President Trump conducts foreign policy on personal instinct and tactical impulse, and his abrupt Friday turn on Russia and Ukraine is a classic illustration. Whether it’s the start of a road to peace, or to appeasement, is impossible to know. We’re not sure if Mr. Trump knows himself.
The President went into the summit promising “severe consequences” if there was no agreement on a cease-fire. He left the summit having dropped the cease-fire with no consequences in favor of Vladimir Putin’s wish for a long-term peace deal as the war continues. Mr. Trump took new sanctions on buyers of Russian oil off the table.
Mr. Trump also said the burden is now on Ukraine to close the deal. European leaders told the press that, in his conversations with them, Mr. Trump said Mr. Putin demanded that he get all of Ukraine’s Donetsk region, which would mean that Ukraine give up its main line of defense in the east.
White House leaks to friendly media suggest Mr. Putin promised that, in return for Donetsk, he’ll stop his assault and won’t invade other countries.
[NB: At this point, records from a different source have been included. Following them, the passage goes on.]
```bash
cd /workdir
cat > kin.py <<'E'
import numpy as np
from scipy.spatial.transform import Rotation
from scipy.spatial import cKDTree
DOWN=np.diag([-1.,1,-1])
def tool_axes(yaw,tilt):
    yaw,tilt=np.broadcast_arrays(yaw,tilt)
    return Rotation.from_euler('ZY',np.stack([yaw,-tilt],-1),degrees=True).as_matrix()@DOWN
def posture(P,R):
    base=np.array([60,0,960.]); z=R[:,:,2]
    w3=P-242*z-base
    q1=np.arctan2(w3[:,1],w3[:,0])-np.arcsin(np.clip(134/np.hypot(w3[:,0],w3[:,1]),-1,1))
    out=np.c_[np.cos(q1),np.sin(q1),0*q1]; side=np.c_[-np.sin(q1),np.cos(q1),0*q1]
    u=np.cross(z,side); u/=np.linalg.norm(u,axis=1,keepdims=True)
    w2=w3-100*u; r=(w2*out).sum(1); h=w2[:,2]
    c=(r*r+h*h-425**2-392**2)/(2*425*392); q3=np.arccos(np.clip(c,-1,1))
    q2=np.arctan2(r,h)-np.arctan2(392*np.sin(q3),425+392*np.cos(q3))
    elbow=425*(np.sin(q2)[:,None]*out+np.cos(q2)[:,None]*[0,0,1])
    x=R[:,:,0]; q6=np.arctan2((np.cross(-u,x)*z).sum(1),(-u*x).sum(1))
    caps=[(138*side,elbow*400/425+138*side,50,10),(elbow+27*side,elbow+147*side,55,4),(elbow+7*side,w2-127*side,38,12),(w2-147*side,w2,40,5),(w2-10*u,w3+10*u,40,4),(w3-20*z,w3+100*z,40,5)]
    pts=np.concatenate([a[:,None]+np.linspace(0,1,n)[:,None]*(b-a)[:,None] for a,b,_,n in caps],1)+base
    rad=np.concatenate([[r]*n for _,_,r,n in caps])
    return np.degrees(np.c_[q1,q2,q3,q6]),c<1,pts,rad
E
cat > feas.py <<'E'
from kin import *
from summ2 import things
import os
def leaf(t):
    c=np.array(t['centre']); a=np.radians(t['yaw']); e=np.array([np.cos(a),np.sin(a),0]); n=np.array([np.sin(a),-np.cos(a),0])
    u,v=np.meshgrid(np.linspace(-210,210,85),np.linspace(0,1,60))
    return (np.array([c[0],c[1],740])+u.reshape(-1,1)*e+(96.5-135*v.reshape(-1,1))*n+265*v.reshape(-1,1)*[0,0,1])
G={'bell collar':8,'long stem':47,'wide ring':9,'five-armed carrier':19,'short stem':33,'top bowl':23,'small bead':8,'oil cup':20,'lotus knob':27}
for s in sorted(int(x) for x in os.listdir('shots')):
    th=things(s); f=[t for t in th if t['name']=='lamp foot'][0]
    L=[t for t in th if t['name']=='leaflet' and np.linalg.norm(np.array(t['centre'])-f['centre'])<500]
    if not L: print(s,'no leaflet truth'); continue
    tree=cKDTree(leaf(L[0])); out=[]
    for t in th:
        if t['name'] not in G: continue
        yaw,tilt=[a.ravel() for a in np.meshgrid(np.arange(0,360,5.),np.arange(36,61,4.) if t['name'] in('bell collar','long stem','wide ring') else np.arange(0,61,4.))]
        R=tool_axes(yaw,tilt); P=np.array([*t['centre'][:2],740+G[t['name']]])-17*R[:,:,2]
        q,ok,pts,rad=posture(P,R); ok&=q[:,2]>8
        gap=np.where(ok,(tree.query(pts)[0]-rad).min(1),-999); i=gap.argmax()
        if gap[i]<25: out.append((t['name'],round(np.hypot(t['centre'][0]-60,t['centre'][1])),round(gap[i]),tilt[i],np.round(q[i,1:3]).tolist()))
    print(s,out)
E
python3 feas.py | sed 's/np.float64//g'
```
No wonder Russian commentators and Putin allies were celebrating the summit’s results. Their President ended his isolation in the West, made no public concessions, and can continue killing Ukrainians without further sanction.
Mr. Putin’s promises are worse than worthless. He has broken promise after promise to Ukraine and the West. This includes the 1994 Budapest Memorandum promising to defend Ukraine against outside attack, and multiple Minsk agreements. He wants Donetsk because he would gain at the negotiating table what he hasn’t been able to conquer on the battlefield. It would also make it easier to take more territory when he or his successor think the time is right to strike again.
The silver lining is that European leaders say Mr. Trump told them Mr. Putin had agreed to accept “security guarantees” for Ukraine. The suggestion is that the U.S. might even be one of those guarantors, albeit outside NATO. But Mr. Trump provided no details.
For guarantees to have real deterrent effect, they would have to include foreign troops in Ukraine. Kyiv would need the ability to build up its military and arms industry. The U.S. would have to provide intelligence and air power to back up the ground forces. It isn’t clear if Mr. Trump or Mr. Putin would agree to any of this, and without the U.S. playing a significant role, European leaders may not be willing to deploy troops.
It’s encouraging that Mr. Trump invited Volodymyr Zelensky to meet at the White House on Monday, and that European leaders will join them. Maybe they can counter Mr. Putin’s lies about who started the war and the security guarantees required to end it. But the reality is that no one knows what the U.S. President will do or say.
The Europeans and Ukraine aren’t without leverage. Mr. Trump would pay an enormous political price if he abandons Ukraine or tries to impose a deal on Mr. Putin’s terms. The President can say all he wants that this is Joe Biden’s war, not his. But like it or not, what happens next is on his watch. A defeat for Ukraine will echo at home and across the world for the rest of his Presidency.
Mr. Trump has made his role as a peacemaker a major theme of his second term, and it’s an admirable ambition. But the question is, as always, peace at what price?
Cunning adversaries like Mr. Putin and China’s Xi Jinping can sense when the desire for a Nobel Peace Prize can be exploited for far more substantive strategic gains.
With his military strike against Iran’s nuclear facilities, Mr. Trump began to re-establish the American deterrence that Barack Obama and Joe Biden gave away in Afghanistan, Ukraine and the Middle East. What Mr. Trump does next in Ukraine will decide if he builds on that success, or gives it away for a dubious declaration of peace in our time.